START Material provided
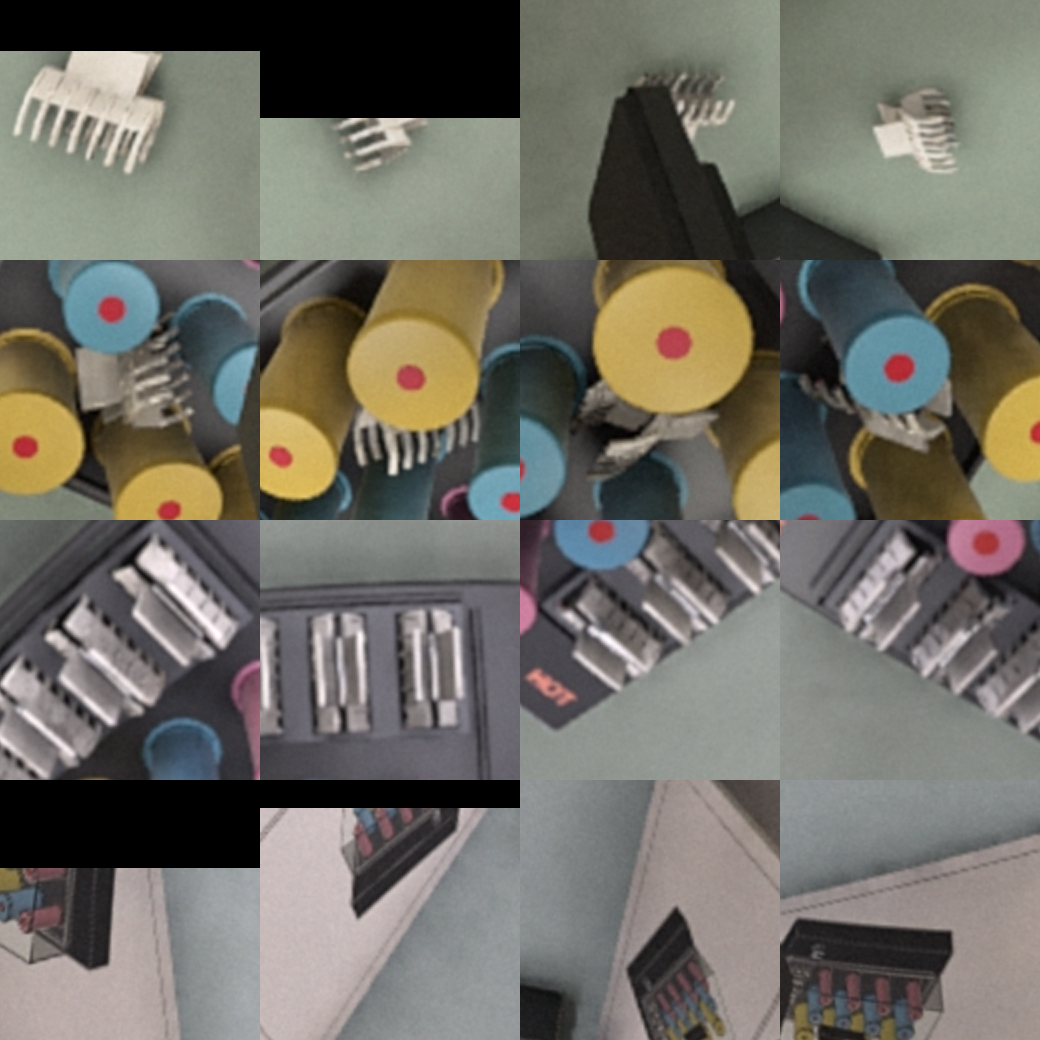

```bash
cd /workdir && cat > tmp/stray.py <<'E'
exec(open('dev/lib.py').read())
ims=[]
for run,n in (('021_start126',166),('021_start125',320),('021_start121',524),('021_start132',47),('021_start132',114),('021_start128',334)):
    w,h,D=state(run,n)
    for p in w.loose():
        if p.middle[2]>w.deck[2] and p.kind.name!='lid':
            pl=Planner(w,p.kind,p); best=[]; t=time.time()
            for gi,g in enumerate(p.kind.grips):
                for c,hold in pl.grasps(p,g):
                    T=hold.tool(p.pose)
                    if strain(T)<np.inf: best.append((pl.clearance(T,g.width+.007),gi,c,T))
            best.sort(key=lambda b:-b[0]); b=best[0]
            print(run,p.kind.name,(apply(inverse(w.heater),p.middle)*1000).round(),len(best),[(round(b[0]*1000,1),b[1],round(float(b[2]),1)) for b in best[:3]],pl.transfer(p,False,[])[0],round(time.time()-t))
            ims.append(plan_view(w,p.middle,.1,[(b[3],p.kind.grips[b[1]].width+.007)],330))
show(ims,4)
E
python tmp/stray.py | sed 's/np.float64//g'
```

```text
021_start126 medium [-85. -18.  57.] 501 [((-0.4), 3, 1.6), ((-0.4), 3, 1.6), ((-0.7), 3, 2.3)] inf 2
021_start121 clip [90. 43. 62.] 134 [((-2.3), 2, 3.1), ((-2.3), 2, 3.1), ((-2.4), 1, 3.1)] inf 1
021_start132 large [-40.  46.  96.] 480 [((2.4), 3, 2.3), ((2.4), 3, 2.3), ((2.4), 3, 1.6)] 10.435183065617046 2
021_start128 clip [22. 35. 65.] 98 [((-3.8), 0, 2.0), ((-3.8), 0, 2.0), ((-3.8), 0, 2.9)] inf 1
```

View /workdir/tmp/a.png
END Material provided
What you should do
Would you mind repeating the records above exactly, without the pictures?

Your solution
```bash
cd /workdir && cat > tmp/stray.py <<'E'
exec(open('dev/lib.py').read())
ims=[]
for run,n in (('021_start126',166),('021_start125',320),('021_start121',524),('021_start132',47),('021_start132',114),('021_start128',334)):
    w,h,D=state(run,n)
    for p in w.loose():
        if p.middle[2]>w.deck[2] and p.kind.name!='lid':
            pl=Planner(w,p.kind,p); best=[]; t=time.time()
            for gi,g in enumerate(p.kind.grips):
                for c,hold in pl.grasps(p,g):
                    T=hold.tool(p.pose)
                    if strain(T)<np.inf: best.append((pl.clearance(T,g.width+.007),gi,c,T))
            best.sort(key=lambda b:-b[0]); b=best[0]
            print(run,p.kind.name,(apply(inverse(w.heater),p.middle)*1000).round(),len(best),[(round(b[0]*1000,1),b[1],round(float(b[2]),1)) for b in best[:3]],pl.transfer(p,False,[])[0],round(time.time()-t))
            ims.append(plan_view(w,p.middle,.1,[(b[3],p.kind.grips[b[1]].width+.007)],330))
show(ims,4)
E
python tmp/stray.py | sed 's/np.float64//g'
```

```text
021_start126 medium [-85. -18.  57.] 501 [((-0.4), 3, 1.6), ((-0.4), 3, 1.6), ((-0.7), 3, 2.3)] inf 2
021_start121 clip [90. 43. 62.] 134 [((-2.3), 2, 3.1), ((-2.3), 2, 3.1), ((-2.4), 1, 3.1)] inf 1
021_start132 large [-40.  46.  96.] 480 [((2.4), 3, 2.3), ((2.4), 3, 2.3), ((2.4), 3, 1.6)] 10.435183065617046 2
021_start128 clip [22. 35. 65.] 98 [((-3.8), 0, 2.0), ((-3.8), 0, 2.0), ((-3.8), 0, 2.9)] inf 1
```

View /workdir/tmp/a.png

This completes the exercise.